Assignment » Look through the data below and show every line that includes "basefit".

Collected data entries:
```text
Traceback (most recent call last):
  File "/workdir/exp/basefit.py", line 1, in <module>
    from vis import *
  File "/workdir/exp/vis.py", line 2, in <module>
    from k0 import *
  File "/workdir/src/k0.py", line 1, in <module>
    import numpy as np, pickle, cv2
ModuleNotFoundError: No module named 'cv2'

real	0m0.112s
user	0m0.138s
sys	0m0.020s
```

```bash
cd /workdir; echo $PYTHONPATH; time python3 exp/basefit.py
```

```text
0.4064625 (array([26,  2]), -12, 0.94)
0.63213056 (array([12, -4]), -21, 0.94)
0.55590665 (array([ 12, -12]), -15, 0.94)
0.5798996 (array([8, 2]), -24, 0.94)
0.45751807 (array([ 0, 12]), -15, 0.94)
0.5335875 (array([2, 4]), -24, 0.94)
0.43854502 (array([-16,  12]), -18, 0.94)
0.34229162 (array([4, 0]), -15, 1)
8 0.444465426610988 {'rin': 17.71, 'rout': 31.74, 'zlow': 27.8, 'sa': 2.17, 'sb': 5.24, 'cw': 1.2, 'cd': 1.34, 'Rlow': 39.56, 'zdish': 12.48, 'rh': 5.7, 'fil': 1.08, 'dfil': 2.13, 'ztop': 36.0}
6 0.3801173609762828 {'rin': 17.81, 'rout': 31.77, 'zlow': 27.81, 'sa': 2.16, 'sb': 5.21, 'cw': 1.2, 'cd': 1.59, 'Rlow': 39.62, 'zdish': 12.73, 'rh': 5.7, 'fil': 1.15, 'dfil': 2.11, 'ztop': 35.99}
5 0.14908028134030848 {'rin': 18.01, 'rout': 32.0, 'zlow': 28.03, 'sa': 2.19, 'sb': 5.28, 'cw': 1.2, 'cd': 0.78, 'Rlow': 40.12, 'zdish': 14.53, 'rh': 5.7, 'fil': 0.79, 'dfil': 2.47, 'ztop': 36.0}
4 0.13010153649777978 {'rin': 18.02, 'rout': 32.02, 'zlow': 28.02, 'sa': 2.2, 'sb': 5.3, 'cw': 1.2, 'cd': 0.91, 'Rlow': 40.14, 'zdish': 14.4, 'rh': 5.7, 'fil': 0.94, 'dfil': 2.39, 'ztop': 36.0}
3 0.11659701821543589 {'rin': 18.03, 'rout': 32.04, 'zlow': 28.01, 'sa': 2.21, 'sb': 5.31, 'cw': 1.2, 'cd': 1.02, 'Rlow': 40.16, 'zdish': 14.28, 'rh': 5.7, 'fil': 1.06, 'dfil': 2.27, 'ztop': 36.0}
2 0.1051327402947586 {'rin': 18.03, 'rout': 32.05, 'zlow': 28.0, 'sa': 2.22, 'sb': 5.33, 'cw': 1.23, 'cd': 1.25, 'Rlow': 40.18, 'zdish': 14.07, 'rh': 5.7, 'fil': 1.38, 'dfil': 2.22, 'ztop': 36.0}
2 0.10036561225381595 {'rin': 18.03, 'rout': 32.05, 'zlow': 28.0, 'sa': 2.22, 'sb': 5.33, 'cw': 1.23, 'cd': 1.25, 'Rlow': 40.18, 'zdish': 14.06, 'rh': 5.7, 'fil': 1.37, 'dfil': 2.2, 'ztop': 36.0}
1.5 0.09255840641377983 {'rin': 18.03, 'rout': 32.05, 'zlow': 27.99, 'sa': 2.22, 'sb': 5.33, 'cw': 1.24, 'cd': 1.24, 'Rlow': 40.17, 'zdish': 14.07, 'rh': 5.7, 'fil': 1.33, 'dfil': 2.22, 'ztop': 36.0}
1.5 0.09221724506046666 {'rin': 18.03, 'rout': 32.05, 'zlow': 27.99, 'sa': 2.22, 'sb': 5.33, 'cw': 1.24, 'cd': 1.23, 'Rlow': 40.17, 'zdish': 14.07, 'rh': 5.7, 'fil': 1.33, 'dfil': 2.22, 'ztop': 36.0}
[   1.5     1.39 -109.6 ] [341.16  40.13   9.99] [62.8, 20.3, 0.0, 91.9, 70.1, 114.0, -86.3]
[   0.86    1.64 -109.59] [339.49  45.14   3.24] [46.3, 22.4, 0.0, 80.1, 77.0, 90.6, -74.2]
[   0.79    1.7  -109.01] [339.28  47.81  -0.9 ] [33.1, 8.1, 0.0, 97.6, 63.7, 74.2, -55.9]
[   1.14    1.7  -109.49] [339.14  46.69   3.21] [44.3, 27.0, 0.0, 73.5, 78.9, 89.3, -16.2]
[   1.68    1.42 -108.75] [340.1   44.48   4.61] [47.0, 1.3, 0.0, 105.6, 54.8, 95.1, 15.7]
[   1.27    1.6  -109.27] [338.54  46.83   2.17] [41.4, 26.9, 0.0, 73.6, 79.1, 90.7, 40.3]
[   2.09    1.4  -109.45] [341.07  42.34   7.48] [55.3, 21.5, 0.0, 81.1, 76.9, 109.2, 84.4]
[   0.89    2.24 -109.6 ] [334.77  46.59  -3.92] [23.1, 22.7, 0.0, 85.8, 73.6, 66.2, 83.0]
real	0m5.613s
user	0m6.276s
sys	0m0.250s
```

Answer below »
  File "/workdir/exp/basefit.py", line 1, in <module>
cd /workdir; echo $PYTHONPATH; time python3 exp/basefit.py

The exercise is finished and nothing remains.